После разговора с блатным, который передал Седому сообщение Лехи, Седой стал собираться.
«Митя прав. В городе больше оставаться нельзя. Но эти проклятые сумки с «товаром», куда их девать? Не привлекать же к себе внимание на улицах, когда и так уж наверняка ищут. И менты, и цыгане. А может, оставить их на месте, а потом прислать кого-нибудь? Нет, слишком рискованно. Большие деньги, да и в квартире может появиться кто угодно. Все пропадет… Придется с собой забирать!»
И тогда Седой решился. Не хотел он этого делать, но выхода у него было. Он вышел на улицу и не таясь пошел прямо к себе домой. «Прогулка» оказалась на редкость спокойной. Он открыл дверь и увидел Катю, дочку Арнольдыча. Та обомлела от неожиданности.

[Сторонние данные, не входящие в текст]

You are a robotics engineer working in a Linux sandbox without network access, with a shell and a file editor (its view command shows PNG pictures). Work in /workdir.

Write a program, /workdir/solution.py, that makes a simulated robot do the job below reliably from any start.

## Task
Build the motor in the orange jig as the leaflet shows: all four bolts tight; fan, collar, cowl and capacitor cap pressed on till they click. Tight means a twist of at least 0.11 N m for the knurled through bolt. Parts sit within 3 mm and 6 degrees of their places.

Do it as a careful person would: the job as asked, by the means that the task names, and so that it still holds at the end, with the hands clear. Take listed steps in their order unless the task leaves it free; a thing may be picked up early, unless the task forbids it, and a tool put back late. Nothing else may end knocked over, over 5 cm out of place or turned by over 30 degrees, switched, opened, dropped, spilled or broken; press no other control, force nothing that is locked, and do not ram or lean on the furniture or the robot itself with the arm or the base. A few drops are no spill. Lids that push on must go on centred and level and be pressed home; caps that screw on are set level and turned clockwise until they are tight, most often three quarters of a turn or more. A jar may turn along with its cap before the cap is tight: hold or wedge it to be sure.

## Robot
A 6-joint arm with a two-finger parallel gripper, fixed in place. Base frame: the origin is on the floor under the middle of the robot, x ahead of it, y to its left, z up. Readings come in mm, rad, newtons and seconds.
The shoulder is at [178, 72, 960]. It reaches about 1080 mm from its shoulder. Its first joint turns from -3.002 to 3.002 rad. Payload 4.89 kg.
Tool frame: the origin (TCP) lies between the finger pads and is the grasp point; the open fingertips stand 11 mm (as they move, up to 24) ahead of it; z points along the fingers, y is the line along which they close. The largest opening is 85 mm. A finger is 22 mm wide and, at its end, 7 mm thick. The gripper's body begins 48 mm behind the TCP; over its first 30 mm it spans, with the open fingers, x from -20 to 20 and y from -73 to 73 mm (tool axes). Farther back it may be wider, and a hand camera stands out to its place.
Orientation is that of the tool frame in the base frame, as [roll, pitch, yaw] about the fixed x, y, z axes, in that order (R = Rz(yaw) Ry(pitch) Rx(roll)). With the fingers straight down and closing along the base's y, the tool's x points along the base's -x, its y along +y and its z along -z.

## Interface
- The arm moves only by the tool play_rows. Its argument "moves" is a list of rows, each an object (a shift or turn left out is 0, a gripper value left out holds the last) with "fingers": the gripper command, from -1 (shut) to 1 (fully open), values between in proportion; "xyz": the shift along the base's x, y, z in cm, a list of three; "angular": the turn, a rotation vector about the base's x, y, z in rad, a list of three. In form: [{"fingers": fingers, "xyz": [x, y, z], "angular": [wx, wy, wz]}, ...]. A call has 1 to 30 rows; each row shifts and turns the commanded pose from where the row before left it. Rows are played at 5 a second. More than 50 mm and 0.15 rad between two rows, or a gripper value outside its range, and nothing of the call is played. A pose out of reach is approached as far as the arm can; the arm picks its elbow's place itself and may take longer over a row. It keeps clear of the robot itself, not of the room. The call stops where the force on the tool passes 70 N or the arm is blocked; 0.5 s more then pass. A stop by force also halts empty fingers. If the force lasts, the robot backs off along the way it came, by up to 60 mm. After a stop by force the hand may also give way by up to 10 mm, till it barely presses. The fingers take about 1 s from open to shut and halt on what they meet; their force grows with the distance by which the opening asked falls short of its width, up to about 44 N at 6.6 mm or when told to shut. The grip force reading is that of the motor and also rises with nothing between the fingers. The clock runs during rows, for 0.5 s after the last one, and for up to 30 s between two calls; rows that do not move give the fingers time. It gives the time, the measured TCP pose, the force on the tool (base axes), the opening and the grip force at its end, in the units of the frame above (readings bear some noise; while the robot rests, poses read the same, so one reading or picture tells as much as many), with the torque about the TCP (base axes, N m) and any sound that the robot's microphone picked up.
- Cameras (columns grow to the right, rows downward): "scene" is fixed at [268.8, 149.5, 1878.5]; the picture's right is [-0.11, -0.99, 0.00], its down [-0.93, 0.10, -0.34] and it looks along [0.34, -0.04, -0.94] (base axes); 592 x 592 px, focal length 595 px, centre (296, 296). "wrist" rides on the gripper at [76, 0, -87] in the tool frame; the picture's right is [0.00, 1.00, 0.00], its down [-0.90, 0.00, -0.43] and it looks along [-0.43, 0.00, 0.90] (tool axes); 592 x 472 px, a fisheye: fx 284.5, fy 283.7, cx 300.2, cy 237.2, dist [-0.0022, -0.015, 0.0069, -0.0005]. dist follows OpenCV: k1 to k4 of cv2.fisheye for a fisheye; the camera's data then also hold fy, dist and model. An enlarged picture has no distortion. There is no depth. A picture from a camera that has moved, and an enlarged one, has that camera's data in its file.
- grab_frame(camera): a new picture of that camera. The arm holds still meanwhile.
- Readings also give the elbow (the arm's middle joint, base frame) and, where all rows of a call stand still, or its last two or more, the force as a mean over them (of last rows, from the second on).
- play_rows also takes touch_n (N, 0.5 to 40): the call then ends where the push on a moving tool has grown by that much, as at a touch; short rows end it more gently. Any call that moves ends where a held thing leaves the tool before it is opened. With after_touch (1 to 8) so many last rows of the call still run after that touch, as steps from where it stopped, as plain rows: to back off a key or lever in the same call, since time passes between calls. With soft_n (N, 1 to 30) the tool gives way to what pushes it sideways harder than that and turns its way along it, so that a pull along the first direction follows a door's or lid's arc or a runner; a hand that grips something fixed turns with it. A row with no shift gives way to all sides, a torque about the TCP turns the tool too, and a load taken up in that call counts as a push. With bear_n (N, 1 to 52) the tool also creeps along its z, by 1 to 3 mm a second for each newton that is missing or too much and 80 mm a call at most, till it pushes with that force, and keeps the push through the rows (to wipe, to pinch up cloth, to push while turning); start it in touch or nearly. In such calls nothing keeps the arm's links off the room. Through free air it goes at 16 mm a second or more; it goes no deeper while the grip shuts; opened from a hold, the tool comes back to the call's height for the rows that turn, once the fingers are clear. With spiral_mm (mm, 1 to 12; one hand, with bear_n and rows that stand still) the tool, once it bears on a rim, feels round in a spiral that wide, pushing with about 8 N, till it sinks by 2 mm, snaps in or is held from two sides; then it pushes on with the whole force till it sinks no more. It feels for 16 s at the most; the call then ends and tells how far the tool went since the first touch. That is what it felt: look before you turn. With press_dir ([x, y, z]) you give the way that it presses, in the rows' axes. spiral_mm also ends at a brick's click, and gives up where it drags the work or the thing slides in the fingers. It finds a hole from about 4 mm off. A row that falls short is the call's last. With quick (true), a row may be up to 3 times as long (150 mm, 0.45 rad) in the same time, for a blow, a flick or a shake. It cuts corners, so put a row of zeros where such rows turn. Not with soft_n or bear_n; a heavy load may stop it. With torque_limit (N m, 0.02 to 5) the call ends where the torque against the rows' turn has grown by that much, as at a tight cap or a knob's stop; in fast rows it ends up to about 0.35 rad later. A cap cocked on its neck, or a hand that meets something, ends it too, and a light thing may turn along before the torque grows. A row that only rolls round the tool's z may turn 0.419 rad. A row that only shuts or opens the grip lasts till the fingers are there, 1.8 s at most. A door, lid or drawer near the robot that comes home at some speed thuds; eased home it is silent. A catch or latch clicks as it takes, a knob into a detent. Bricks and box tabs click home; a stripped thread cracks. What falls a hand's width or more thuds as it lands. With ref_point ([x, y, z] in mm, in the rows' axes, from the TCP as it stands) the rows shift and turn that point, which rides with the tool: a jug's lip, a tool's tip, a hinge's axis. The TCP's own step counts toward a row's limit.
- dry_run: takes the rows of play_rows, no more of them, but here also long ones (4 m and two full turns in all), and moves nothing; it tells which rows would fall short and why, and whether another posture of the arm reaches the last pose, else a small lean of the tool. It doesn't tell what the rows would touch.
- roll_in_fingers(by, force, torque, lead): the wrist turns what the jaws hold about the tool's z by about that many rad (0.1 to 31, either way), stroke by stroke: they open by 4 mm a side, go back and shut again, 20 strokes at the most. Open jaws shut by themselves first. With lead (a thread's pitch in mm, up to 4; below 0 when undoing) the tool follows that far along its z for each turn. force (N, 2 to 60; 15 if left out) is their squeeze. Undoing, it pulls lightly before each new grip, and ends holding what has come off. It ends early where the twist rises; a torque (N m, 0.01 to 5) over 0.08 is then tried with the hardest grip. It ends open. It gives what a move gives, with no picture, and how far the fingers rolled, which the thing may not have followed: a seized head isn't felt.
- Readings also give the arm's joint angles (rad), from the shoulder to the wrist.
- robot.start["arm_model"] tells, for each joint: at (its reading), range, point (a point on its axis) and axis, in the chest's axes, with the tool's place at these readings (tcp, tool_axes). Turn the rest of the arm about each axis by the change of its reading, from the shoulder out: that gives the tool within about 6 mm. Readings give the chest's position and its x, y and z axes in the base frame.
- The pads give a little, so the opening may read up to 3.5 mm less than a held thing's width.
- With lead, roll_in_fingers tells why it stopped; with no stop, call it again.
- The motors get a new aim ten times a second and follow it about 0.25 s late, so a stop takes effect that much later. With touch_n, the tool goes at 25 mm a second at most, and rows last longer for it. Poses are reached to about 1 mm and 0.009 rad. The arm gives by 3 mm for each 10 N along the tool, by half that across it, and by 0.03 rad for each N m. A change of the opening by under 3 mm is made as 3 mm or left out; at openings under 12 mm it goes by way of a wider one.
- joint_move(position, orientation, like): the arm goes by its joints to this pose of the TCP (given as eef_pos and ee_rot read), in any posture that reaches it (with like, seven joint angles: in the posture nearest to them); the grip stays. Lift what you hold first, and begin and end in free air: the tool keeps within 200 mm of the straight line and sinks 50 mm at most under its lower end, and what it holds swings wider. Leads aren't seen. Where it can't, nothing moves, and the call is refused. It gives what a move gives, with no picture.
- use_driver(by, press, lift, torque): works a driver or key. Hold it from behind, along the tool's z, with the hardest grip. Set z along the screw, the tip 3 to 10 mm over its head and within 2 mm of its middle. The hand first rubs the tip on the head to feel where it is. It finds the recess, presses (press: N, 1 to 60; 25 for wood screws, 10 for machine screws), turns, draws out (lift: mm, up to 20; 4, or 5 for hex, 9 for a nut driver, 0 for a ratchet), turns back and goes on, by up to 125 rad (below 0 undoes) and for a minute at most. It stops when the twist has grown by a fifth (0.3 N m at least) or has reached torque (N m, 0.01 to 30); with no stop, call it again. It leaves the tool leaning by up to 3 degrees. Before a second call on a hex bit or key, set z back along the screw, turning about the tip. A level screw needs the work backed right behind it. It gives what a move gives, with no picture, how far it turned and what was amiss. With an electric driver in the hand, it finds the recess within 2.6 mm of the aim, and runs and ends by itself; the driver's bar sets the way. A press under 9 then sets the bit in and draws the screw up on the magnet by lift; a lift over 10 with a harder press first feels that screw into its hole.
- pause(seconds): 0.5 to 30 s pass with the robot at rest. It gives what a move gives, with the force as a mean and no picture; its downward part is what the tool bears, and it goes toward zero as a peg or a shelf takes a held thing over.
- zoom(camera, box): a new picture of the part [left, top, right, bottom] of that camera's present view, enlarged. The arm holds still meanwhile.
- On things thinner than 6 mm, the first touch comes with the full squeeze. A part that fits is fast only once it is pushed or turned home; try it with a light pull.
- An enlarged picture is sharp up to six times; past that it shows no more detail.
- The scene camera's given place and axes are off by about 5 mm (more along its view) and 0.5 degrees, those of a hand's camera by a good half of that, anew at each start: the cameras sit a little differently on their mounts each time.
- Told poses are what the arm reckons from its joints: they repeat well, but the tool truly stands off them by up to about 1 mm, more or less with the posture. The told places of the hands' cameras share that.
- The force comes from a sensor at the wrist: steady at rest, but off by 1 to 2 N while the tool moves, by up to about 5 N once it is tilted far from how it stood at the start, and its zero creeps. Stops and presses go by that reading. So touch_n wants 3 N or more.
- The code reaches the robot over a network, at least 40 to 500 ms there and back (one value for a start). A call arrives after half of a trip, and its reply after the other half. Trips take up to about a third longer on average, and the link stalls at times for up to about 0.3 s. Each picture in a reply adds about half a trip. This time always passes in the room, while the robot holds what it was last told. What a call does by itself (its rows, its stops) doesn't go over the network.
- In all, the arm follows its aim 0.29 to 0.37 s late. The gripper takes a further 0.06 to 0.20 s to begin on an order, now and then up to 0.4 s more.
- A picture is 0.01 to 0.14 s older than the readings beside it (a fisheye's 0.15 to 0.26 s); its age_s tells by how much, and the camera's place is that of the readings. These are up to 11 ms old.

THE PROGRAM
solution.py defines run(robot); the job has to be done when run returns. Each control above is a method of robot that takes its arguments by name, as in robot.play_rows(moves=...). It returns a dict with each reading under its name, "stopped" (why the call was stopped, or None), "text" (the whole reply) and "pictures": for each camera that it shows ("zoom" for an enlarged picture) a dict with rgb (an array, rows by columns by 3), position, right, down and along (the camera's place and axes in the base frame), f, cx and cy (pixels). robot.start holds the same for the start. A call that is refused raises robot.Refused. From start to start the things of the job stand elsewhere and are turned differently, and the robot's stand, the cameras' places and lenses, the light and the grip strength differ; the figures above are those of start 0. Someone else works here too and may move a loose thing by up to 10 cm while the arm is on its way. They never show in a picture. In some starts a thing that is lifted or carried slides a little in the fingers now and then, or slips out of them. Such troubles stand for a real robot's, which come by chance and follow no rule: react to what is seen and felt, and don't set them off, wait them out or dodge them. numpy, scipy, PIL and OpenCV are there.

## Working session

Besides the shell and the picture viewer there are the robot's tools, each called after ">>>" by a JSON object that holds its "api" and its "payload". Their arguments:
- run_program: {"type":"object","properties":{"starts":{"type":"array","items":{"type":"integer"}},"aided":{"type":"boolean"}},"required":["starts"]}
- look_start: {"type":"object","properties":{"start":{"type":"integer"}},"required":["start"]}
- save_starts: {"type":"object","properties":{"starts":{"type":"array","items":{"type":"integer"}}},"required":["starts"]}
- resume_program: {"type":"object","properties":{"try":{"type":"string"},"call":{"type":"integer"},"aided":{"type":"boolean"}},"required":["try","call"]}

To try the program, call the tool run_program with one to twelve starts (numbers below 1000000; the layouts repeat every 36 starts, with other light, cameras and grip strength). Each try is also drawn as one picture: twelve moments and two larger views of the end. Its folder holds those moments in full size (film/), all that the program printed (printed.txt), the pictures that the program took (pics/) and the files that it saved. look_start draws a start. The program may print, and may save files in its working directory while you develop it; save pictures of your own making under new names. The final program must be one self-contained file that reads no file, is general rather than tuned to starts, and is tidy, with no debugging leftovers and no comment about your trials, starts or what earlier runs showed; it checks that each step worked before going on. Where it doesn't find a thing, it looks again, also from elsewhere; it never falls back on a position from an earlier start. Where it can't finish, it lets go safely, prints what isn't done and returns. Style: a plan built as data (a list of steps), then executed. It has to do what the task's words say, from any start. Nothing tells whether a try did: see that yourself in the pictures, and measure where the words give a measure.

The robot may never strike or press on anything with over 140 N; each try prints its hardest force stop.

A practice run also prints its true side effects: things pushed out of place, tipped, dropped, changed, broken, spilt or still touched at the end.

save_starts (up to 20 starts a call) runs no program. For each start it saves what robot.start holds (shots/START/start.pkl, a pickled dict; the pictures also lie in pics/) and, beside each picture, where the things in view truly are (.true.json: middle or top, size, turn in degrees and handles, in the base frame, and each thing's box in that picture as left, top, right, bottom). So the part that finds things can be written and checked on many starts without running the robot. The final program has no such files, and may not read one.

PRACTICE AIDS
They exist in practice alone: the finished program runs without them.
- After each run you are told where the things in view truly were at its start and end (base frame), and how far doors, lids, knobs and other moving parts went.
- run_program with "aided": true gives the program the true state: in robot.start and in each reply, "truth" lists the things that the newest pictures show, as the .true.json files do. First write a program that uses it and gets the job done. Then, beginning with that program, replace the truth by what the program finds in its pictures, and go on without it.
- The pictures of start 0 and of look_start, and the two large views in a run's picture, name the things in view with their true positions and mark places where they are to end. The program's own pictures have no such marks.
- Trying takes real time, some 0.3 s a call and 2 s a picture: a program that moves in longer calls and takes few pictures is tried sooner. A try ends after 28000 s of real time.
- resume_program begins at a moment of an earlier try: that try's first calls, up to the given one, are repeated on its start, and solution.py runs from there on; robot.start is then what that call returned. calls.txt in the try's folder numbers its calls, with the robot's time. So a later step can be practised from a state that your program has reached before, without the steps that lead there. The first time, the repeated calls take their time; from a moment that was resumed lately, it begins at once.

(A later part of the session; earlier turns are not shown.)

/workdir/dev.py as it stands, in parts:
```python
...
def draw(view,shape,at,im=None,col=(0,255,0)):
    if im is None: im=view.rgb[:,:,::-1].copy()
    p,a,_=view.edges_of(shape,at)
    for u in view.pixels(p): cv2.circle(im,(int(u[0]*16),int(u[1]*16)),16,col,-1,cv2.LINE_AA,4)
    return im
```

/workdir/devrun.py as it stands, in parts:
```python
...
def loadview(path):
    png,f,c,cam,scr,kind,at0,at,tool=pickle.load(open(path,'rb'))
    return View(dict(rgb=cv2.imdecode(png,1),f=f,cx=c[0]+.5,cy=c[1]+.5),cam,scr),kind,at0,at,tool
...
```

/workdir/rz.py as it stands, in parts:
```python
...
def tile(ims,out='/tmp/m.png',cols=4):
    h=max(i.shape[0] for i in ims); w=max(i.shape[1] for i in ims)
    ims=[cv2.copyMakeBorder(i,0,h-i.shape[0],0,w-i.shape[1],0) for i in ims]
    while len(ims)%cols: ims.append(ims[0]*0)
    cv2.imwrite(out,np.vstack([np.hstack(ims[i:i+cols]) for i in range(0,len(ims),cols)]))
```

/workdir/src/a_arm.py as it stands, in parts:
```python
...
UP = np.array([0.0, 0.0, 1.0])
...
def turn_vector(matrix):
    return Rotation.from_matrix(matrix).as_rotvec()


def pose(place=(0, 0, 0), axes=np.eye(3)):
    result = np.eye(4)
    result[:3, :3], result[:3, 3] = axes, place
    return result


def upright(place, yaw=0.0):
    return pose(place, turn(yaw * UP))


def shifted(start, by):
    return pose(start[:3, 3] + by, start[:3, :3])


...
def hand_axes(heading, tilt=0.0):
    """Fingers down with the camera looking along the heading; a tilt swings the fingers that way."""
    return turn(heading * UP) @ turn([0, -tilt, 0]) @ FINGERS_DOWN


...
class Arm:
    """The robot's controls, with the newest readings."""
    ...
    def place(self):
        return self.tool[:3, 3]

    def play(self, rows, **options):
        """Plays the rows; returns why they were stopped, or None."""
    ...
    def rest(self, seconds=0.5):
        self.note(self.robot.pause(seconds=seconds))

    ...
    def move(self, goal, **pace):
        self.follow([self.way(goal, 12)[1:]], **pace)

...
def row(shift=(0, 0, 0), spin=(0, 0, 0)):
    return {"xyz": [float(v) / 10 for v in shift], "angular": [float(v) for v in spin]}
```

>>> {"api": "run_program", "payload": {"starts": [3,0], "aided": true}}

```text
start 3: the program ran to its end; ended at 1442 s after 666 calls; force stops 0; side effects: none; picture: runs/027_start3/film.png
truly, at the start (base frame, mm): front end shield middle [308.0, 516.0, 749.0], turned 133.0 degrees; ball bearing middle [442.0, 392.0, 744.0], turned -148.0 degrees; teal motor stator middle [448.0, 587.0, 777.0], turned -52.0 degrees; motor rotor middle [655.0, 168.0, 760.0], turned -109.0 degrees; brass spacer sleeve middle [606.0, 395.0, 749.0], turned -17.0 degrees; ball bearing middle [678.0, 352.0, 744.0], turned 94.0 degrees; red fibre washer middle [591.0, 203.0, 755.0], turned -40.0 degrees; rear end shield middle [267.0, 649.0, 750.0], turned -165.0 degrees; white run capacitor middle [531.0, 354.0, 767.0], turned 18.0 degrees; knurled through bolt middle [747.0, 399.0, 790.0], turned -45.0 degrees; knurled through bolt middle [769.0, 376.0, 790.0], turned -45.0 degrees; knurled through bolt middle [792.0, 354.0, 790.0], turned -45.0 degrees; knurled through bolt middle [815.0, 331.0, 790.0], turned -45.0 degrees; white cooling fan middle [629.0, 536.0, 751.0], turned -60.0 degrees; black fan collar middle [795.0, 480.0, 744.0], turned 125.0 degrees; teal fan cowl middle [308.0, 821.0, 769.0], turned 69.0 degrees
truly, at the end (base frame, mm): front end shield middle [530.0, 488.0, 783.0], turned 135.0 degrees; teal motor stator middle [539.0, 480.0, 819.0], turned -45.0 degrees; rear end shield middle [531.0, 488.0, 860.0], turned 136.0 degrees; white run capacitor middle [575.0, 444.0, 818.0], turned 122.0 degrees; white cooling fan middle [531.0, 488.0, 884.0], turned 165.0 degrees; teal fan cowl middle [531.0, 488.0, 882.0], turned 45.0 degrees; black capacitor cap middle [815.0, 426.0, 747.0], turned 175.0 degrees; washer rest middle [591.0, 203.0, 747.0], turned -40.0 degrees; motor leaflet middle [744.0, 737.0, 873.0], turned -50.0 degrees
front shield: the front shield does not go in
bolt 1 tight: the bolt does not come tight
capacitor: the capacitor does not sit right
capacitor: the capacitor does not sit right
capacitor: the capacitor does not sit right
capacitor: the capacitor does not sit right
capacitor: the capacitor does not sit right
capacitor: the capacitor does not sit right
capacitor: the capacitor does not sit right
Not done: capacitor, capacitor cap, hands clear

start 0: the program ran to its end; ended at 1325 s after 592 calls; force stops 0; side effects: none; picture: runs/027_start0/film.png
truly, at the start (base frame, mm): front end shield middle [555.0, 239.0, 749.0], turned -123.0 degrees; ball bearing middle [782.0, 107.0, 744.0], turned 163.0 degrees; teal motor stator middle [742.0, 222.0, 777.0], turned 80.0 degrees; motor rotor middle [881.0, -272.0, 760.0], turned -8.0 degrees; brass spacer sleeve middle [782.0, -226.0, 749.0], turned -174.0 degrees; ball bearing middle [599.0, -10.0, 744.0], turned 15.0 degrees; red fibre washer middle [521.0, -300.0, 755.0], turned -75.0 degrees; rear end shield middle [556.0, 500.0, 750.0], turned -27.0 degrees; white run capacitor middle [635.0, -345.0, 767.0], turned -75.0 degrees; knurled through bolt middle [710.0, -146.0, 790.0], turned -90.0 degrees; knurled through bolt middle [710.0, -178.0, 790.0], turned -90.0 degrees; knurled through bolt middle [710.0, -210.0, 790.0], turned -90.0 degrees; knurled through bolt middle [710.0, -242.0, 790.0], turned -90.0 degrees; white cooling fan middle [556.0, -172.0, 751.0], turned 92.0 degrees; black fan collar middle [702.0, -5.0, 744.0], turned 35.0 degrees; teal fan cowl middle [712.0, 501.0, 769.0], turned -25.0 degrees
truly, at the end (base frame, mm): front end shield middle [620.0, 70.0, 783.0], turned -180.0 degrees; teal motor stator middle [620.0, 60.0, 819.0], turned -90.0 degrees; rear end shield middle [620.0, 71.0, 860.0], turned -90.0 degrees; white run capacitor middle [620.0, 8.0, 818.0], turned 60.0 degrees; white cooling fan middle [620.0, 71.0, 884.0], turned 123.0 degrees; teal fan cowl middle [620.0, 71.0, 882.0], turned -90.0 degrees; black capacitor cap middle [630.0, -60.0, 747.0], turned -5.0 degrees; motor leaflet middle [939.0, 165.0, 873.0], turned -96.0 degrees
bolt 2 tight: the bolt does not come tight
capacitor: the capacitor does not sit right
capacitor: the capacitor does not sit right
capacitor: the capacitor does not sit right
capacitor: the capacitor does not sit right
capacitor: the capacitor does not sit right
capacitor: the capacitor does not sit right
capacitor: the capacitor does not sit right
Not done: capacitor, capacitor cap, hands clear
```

— Ты? — только и смогла вымолвить она.
— Припрячь эти сумки, — сказал Седой, ставя сумки возле стола, — и никому и никогда не говори о них.
— Что там? — спросила Катя.
— То тебя не касается, — ответил Седой. — Мне придется ненадолго уехать, но за этими сумками я приду. Так и знай. Не интересовались мной?
— Постоянно приходят. — Она не договорила, но Седой и не нуждался в объяснениях.
— Скажешь им, что с тех пор, как ушел тогда, меня не видела.
— А как весточку подашь? — спросила Катя.
— И это тебя не должно волновать. Платок, который ты мне когда-то подарила, тебе передадут, тогда и узнаешь, что это от меня. Прощай. Может, и был я виноват в чем-то перед тобой, не суди, жизнь такая беспощадная.
Она заплакала.
— Этого не надо, — сказал Седой, — покоя мне все равно бы не было. Ошибся я, конечно. Не надо было на белый свет вылезать, да и с этим малым не нужно было затевать ничего, ну да что теперь говорить? Поздно уже.
Катя кинулась к нему и прижалась головой к его плечу. Седой обнял ее и тут же отстранился.
— Пора мне. Да и опасно здесь. Могут дома взять, а этого я никогда не любил. На деле или еще где — это другое дело, а дома — плохая примета.
И Седой вышел. Дело было сделано. Теперь больше ничто его не обременяло. Он был свободен.